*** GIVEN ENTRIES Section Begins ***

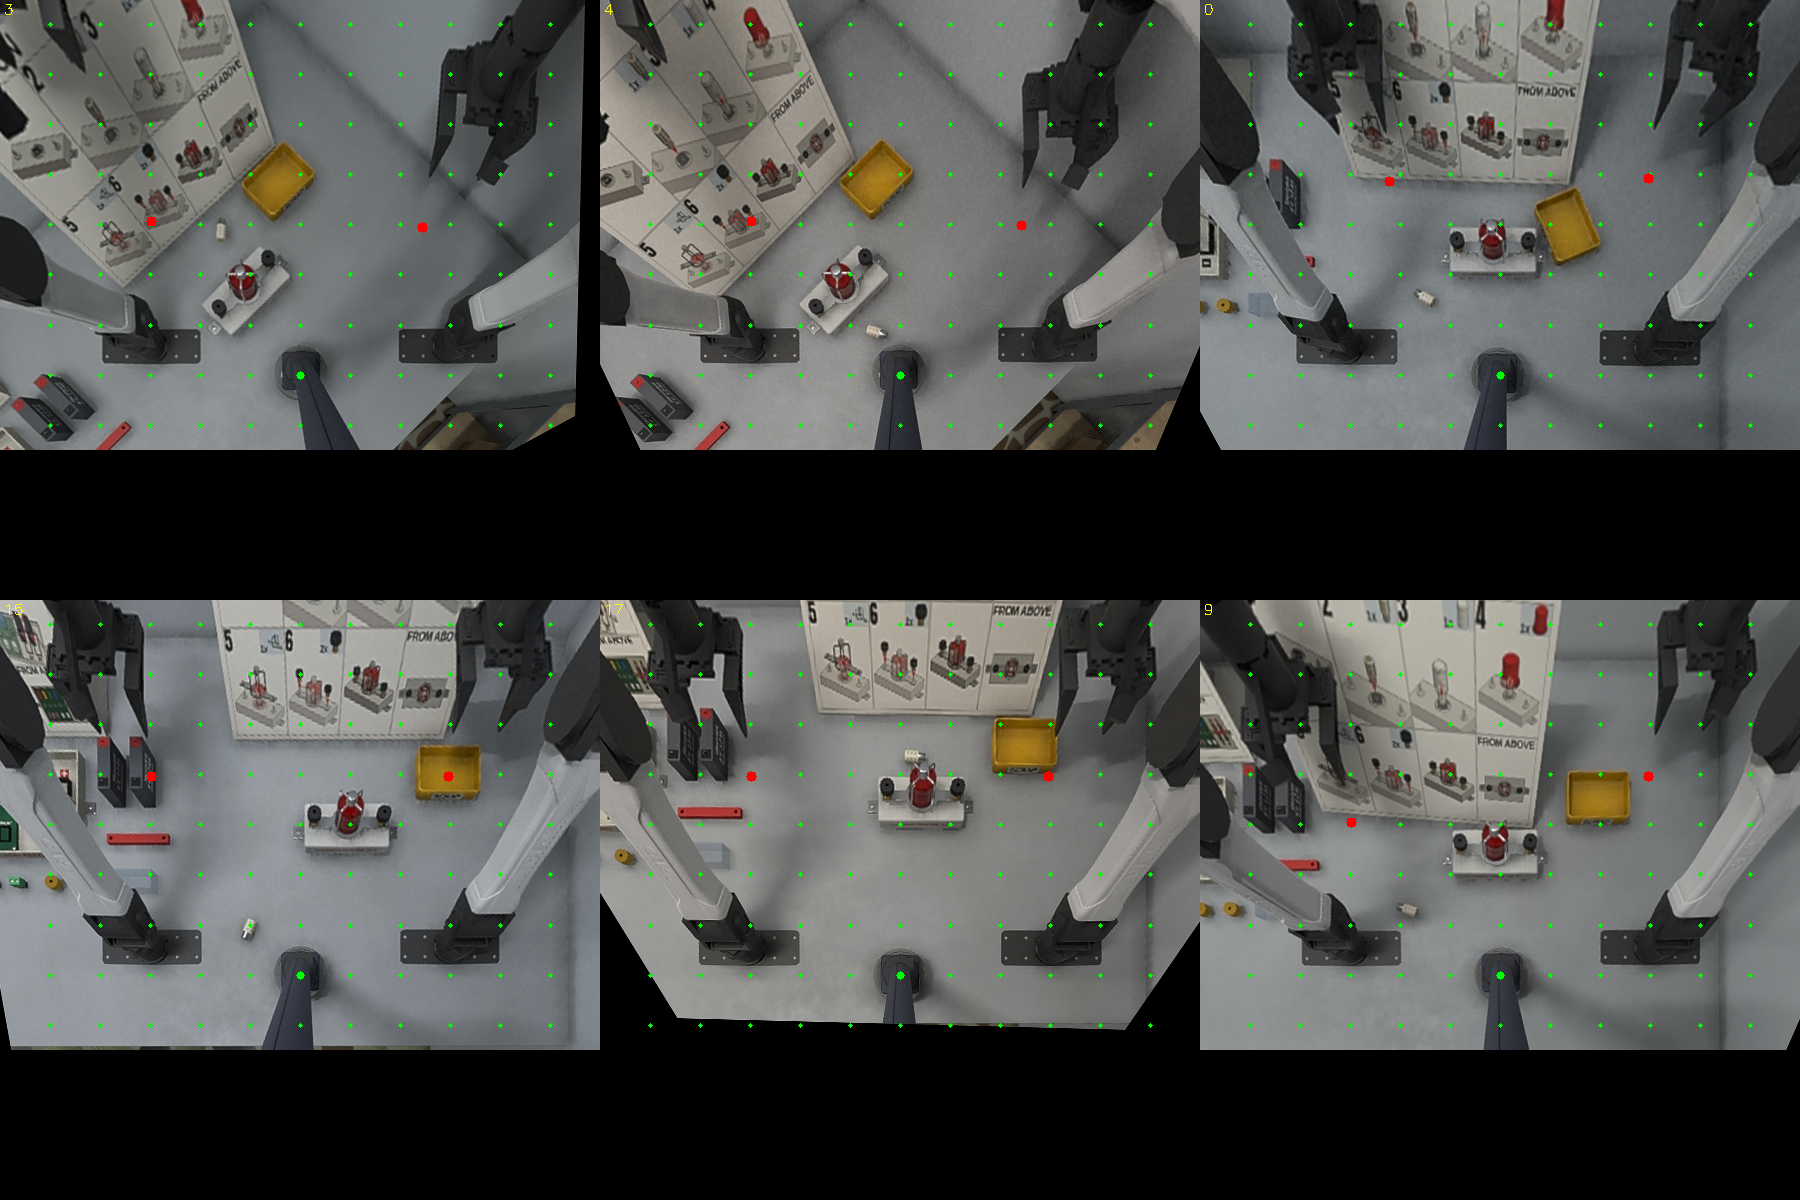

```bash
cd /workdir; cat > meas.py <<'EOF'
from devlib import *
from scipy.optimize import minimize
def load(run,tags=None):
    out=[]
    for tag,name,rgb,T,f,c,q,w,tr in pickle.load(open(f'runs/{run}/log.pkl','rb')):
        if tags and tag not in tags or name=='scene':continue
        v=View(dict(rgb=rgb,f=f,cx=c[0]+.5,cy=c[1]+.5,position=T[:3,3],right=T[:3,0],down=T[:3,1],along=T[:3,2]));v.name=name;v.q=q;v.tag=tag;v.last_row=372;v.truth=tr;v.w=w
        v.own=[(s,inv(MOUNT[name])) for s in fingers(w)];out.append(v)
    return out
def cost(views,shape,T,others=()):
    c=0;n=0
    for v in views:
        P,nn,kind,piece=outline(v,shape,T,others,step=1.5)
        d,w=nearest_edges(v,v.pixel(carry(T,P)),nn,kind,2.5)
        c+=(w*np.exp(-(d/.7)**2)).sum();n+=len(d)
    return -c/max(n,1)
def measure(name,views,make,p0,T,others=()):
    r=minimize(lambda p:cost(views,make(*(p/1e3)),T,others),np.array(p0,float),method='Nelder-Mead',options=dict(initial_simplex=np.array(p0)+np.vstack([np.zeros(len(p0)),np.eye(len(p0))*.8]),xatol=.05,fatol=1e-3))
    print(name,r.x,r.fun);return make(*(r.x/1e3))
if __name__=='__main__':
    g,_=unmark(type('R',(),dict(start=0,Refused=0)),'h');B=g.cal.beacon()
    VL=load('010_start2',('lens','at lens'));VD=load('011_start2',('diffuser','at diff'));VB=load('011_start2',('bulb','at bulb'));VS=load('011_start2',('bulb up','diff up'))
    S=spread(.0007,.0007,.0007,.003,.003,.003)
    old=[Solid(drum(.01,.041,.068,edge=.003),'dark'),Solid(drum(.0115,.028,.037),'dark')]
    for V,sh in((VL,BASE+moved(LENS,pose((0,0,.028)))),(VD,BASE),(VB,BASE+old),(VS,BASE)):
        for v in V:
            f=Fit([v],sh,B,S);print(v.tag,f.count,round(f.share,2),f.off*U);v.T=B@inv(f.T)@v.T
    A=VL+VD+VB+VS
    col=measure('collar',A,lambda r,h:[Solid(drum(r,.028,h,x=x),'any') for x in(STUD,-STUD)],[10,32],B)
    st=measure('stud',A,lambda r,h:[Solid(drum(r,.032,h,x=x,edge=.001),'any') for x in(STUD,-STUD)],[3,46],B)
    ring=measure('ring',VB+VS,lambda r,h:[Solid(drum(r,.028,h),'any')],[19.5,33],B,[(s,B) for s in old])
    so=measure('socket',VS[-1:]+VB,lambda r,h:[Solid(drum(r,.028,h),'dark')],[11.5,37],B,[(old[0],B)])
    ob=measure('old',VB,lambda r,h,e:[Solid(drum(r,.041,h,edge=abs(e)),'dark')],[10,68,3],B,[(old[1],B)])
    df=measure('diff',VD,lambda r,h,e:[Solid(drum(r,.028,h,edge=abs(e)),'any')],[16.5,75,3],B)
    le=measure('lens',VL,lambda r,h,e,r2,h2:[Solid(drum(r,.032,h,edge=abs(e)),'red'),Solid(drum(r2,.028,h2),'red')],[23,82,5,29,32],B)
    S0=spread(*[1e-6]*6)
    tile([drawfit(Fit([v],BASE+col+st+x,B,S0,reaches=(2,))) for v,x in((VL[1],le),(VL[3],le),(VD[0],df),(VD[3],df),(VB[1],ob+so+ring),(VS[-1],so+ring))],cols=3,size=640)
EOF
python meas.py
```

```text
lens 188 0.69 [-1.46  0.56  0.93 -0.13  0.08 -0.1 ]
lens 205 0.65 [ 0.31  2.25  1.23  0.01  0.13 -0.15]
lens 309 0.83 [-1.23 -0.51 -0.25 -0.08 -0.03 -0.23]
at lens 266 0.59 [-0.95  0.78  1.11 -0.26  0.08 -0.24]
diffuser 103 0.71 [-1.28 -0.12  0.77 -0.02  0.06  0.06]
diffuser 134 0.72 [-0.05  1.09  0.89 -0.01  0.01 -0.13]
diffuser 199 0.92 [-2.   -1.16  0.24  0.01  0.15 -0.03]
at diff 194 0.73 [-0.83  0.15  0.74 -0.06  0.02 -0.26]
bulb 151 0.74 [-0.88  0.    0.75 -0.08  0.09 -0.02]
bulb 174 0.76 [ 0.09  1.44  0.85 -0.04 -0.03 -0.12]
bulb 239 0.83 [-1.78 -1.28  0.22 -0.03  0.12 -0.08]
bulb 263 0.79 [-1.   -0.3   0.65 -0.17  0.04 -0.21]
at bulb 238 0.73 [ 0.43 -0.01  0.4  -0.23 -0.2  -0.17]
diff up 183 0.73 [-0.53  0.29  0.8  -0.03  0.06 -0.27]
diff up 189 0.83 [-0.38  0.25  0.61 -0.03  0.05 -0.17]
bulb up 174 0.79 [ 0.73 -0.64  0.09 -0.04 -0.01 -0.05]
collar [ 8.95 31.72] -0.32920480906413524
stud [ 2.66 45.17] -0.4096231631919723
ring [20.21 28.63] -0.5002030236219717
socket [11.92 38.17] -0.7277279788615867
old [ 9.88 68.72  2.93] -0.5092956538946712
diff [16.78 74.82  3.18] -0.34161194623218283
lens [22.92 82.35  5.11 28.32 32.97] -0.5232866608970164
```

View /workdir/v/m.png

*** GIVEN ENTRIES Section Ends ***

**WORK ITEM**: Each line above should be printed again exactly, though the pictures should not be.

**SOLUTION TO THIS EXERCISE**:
```bash
cd /workdir; cat > meas.py <<'EOF'
from devlib import *
from scipy.optimize import minimize
def load(run,tags=None):
    out=[]
    for tag,name,rgb,T,f,c,q,w,tr in pickle.load(open(f'runs/{run}/log.pkl','rb')):
        if tags and tag not in tags or name=='scene':continue
        v=View(dict(rgb=rgb,f=f,cx=c[0]+.5,cy=c[1]+.5,position=T[:3,3],right=T[:3,0],down=T[:3,1],along=T[:3,2]));v.name=name;v.q=q;v.tag=tag;v.last_row=372;v.truth=tr;v.w=w
        v.own=[(s,inv(MOUNT[name])) for s in fingers(w)];out.append(v)
    return out
def cost(views,shape,T,others=()):
    c=0;n=0
    for v in views:
        P,nn,kind,piece=outline(v,shape,T,others,step=1.5)
        d,w=nearest_edges(v,v.pixel(carry(T,P)),nn,kind,2.5)
        c+=(w*np.exp(-(d/.7)**2)).sum();n+=len(d)
    return -c/max(n,1)
def measure(name,views,make,p0,T,others=()):
    r=minimize(lambda p:cost(views,make(*(p/1e3)),T,others),np.array(p0,float),method='Nelder-Mead',options=dict(initial_simplex=np.array(p0)+np.vstack([np.zeros(len(p0)),np.eye(len(p0))*.8]),xatol=.05,fatol=1e-3))
    print(name,r.x,r.fun);return make(*(r.x/1e3))
if __name__=='__main__':
    g,_=unmark(type('R',(),dict(start=0,Refused=0)),'h');B=g.cal.beacon()
    VL=load('010_start2',('lens','at lens'));VD=load('011_start2',('diffuser','at diff'));VB=load('011_start2',('bulb','at bulb'));VS=load('011_start2',('bulb up','diff up'))
    S=spread(.0007,.0007,.0007,.003,.003,.003)
    old=[Solid(drum(.01,.041,.068,edge=.003),'dark'),Solid(drum(.0115,.028,.037),'dark')]
    for V,sh in((VL,BASE+moved(LENS,pose((0,0,.028)))),(VD,BASE),(VB,BASE+old),(VS,BASE)):
        for v in V:
            f=Fit([v],sh,B,S);print(v.tag,f.count,round(f.share,2),f.off*U);v.T=B@inv(f.T)@v.T
    A=VL+VD+VB+VS
    col=measure('collar',A,lambda r,h:[Solid(drum(r,.028,h,x=x),'any') for x in(STUD,-STUD)],[10,32],B)
    st=measure('stud',A,lambda r,h:[Solid(drum(r,.032,h,x=x,edge=.001),'any') for x in(STUD,-STUD)],[3,46],B)
    ring=measure('ring',VB+VS,lambda r,h:[Solid(drum(r,.028,h),'any')],[19.5,33],B,[(s,B) for s in old])
    so=measure('socket',VS[-1:]+VB,lambda r,h:[Solid(drum(r,.028,h),'dark')],[11.5,37],B,[(old[0],B)])
    ob=measure('old',VB,lambda r,h,e:[Solid(drum(r,.041,h,edge=abs(e)),'dark')],[10,68,3],B,[(old[1],B)])
    df=measure('diff',VD,lambda r,h,e:[Solid(drum(r,.028,h,edge=abs(e)),'any')],[16.5,75,3],B)
    le=measure('lens',VL,lambda r,h,e,r2,h2:[Solid(drum(r,.032,h,edge=abs(e)),'red'),Solid(drum(r2,.028,h2),'red')],[23,82,5,29,32],B)
    S0=spread(*[1e-6]*6)
    tile([drawfit(Fit([v],BASE+col+st+x,B,S0,reaches=(2,))) for v,x in((VL[1],le),(VL[3],le),(VD[0],df),(VD[3],df),(VB[1],ob+so+ring),(VS[-1],so+ring))],cols=3,size=640)
EOF
python meas.py
```

```text
lens 188 0.69 [-1.46  0.56  0.93 -0.13  0.08 -0.1 ]
lens 205 0.65 [ 0.31  2.25  1.23  0.01  0.13 -0.15]
lens 309 0.83 [-1.23 -0.51 -0.25 -0.08 -0.03 -0.23]
at lens 266 0.59 [-0.95  0.78  1.11 -0.26  0.08 -0.24]
diffuser 103 0.71 [-1.28 -0.12  0.77 -0.02  0.06  0.06]
diffuser 134 0.72 [-0.05  1.09  0.89 -0.01  0.01 -0.13]
diffuser 199 0.92 [-2.   -1.16  0.24  0.01  0.15 -0.03]
at diff 194 0.73 [-0.83  0.15  0.74 -0.06  0.02 -0.26]
bulb 151 0.74 [-0.88  0.    0.75 -0.08  0.09 -0.02]
bulb 174 0.76 [ 0.09  1.44  0.85 -0.04 -0.03 -0.12]
bulb 239 0.83 [-1.78 -1.28  0.22 -0.03  0.12 -0.08]
bulb 263 0.79 [-1.   -0.3   0.65 -0.17  0.04 -0.21]
at bulb 238 0.73 [ 0.43 -0.01  0.4  -0.23 -0.2  -0.17]
diff up 183 0.73 [-0.53  0.29  0.8  -0.03  0.06 -0.27]
diff up 189 0.83 [-0.38  0.25  0.61 -0.03  0.05 -0.17]
bulb up 174 0.79 [ 0.73 -0.64  0.09 -0.04 -0.01 -0.05]
collar [ 8.95 31.72] -0.32920480906413524
stud [ 2.66 45.17] -0.4096231631919723
ring [20.21 28.63] -0.5002030236219717
socket [11.92 38.17] -0.7277279788615867
old [ 9.88 68.72  2.93] -0.5092956538946712
diff [16.78 74.82  3.18] -0.34161194623218283
lens [22.92 82.35  5.11 28.32 32.97] -0.5232866608970164
```

View /workdir/v/m.png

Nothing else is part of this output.